The sisters are introduced to Nenene Sumiregawa in the first episode, in which they become her security detail during a book tour in Hong Kong, though matters are quickly complicated by attempts on Nenene’s life. The “domestic” theme is also introduced in this episode as the sisters’ spartan yet chaotic, book-centric lifestyle intrudes upon Nenene’s more controlled personality. When Nenene’s life is threatened by a madman with a bomb, Maggie, Michelle and Anita come to the rescue, demonstrating their paper-wielding skills (and bringing about the first exciting instance of the theme music [see above]), which causes Nenene to ask them if they know Yomiko Readman (“The Paper”), a friend of hers who has gone missing, and the paper-using star of the R.O.D. OAV.

After the sisters follow Nenene back to Japan they are employed by her agent, Mr. Lee, to act as bodyguards, but soon they move in with their charge, throwing Nenene’s life into chaos and furthering the “domestic” plotline. Questions, however, remain unanswered: where did the sisters get their paper-using skills, what happened to Yomiko, who is the blue-haired boy “Junior,” why are the sisters sent after a series of mysterious books, and what is the true relationship between these three “sisters”?

Matters come to a head at the end of the first season when the series, which started in Hong Kong, brings the principles back to that city. Much mayhem, destruction, and fighting ensues ... plenty of opportunity for the theme music ... and at the end Hong Kong is just another Venice, sinking into the sea.

Yomiko Readman - The Paper

The loosely-connected, serial nature of the first season is transformed into a tightly-woven, goal-oriented second season. Gone are the domestic episodes, and whereas the first covered a whole year in Japan, the second focuses on a much shorter span of time, though our globe-trotting heroines are now constantly on the run and sent from Japan to England. All the questions posed in the first season are addressed, but Yomiko’s inevitable return complicates rather than simplifies matters.

As with many sci-fi and fantasy-oriented anime series, what begins as mundane often takes a mystical, surreal, or allegorical turn toward the end—one only needs to recall the utter bizarreness that is the end of NGE or SE: Lain; here the seeming benevolence of the British Library in the OAV takes a sinister turn as attempts are made to return the British Empire to greatness and to impose peace, harmony, and universal enlightenment upon the world’s population.
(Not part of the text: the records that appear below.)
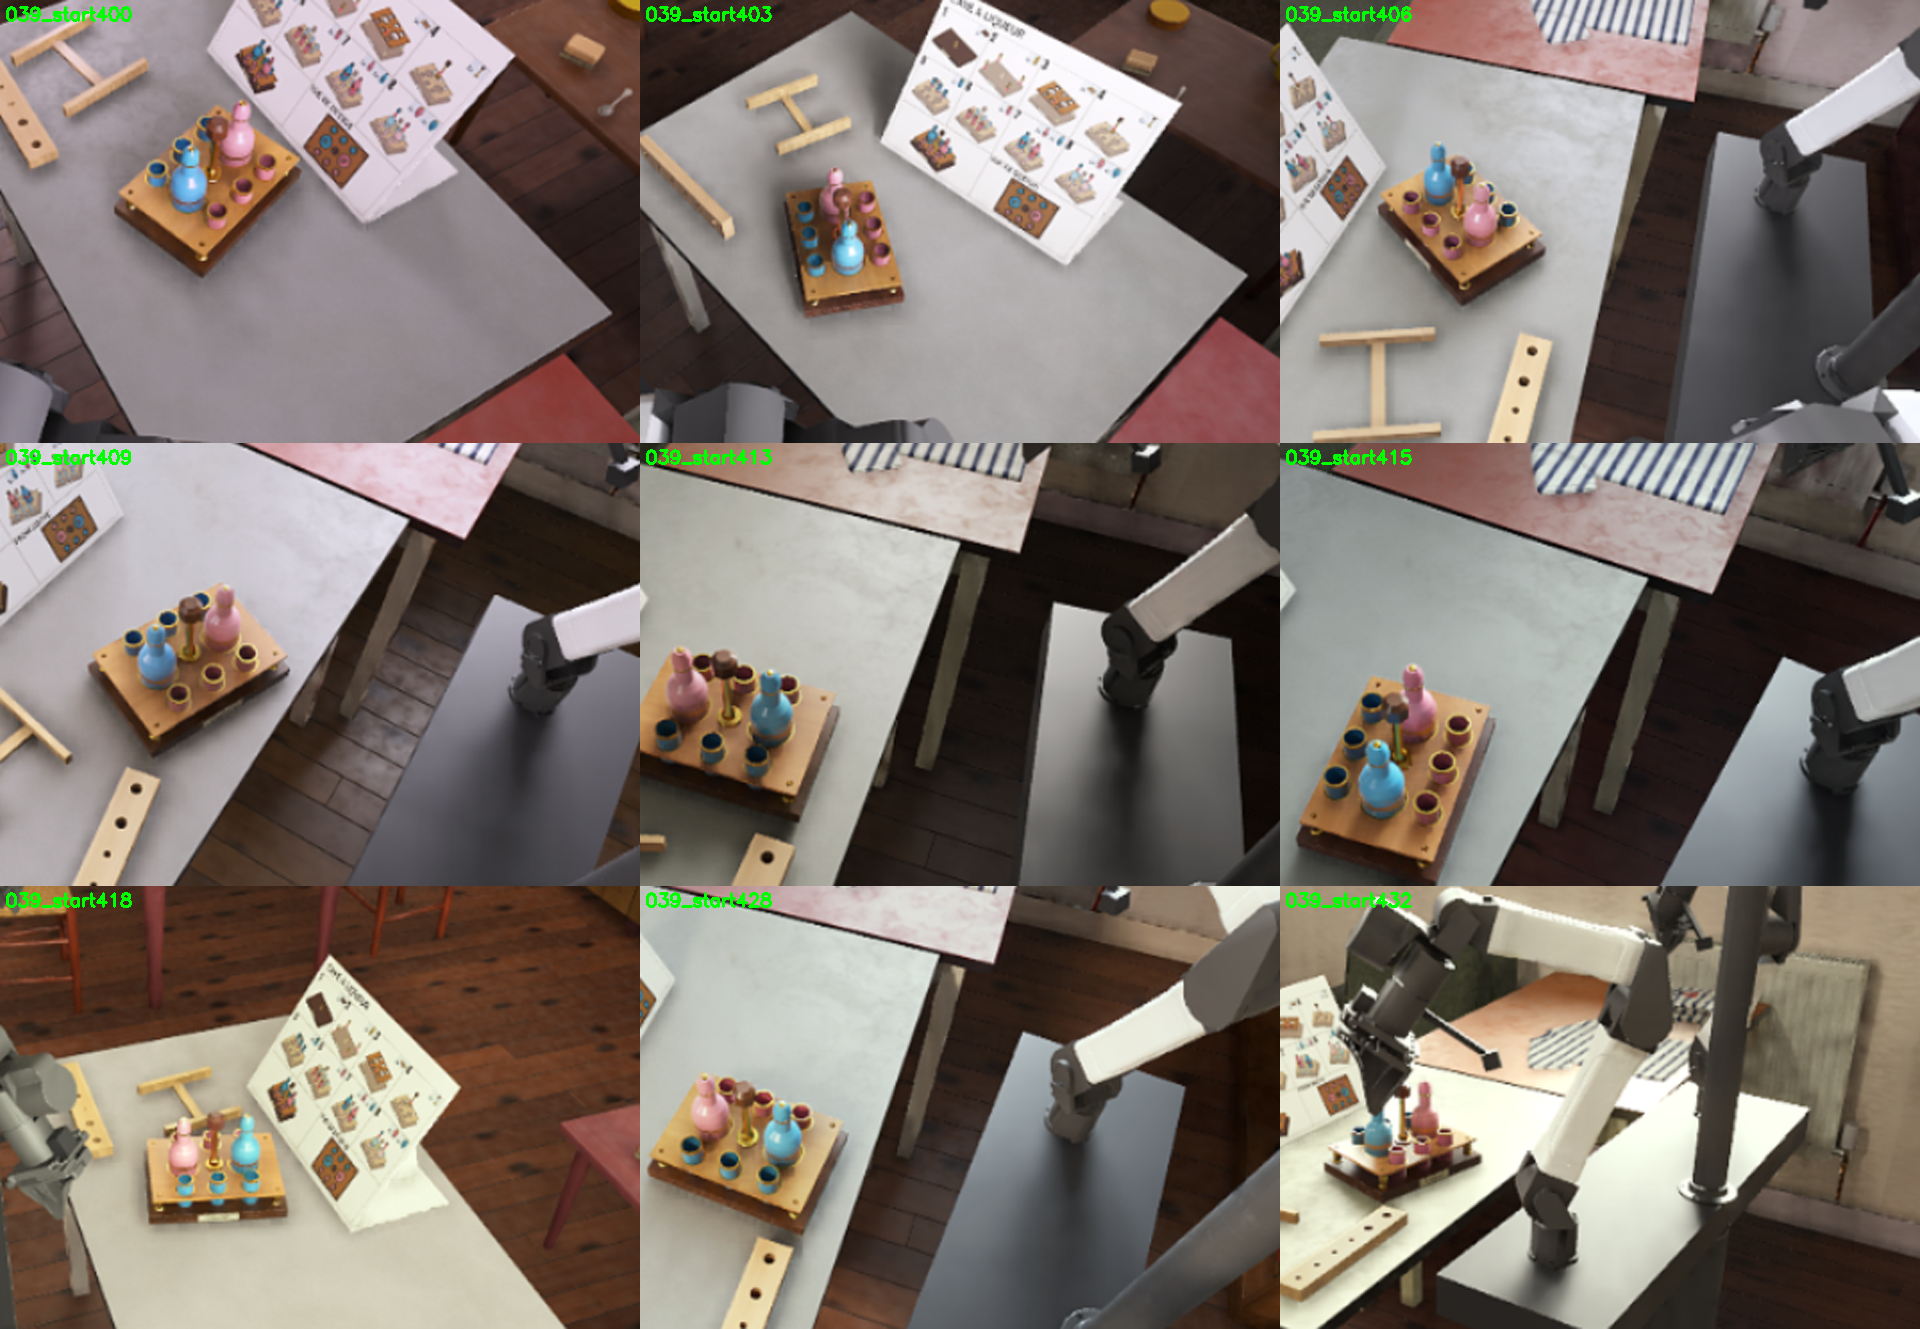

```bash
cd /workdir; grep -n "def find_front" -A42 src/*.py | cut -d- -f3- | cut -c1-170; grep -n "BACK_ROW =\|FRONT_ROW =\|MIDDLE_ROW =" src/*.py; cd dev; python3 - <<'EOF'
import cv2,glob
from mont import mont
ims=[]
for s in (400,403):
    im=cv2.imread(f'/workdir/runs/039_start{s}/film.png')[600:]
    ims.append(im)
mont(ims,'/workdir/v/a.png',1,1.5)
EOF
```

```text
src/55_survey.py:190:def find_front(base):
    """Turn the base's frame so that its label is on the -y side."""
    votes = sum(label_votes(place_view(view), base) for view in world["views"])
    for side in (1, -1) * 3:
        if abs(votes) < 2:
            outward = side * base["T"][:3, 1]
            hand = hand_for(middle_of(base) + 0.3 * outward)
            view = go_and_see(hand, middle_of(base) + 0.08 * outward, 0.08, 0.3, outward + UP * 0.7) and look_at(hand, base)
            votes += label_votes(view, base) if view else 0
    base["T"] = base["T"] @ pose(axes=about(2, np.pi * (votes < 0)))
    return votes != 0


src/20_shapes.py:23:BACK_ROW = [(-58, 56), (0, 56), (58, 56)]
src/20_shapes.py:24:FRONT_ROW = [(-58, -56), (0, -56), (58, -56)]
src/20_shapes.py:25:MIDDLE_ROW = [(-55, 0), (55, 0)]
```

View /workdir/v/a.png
That is to say, like NGE and SE: Lain, R.O.D. - the TV expresses a theme common to a great deal of Japanese anime: issues of authority, militarism (all less so in SE: Lain), secret societies (often tied up with matters of authority and control), apocalypse, and transhumanism.

Anikta King

Some fans of the OAV, which was fast-paced as well as high on intensity and low on character development, have expressed disappointment with the TV series, and from what I can tell this disappointment focuses on two matters: the relatively slow nature of the series (especially the first season) and the absense of Yomiko “The Paper” Readman (also a matter of the first season). The reintroduction of Yomiko, however, provided interesting twists, and the TV series itself casts the OAV in a completely different light, though many of these new perspectives are hinted at in the OAV (such as Joker’s controlling nature and Wendy’s admiration for Joker); only one matter struck me as very curious, and that was the radical change in Nancy’s (“Ms. Deep”) personality, though the end of the OAV provides insights. Yomiko’s cutely naive outlook is shown to be just naive, and the ethical concerns her behavior raises swing between melodrama and depth.

A few others have commented upon the animation quality. There is great character continuity between the OAV and the TV series (though Nancy goes from overly-endowed secret agent to a dumpy wearer of overalls), but the overall attention to detail is not as great. One must contrast it with the fluid, highly-detailed and polished world of the OAV, with its slick James Bondesque opening sequence.

That having been said, R.O.D. the TV is satisfying. The theme music, adapted from the OAV, evokes James Bond, Mission: Impossible, and Charlie’s Angels all at once. Sometimes you don’t get tired of watching a pony perform the same trick over and over.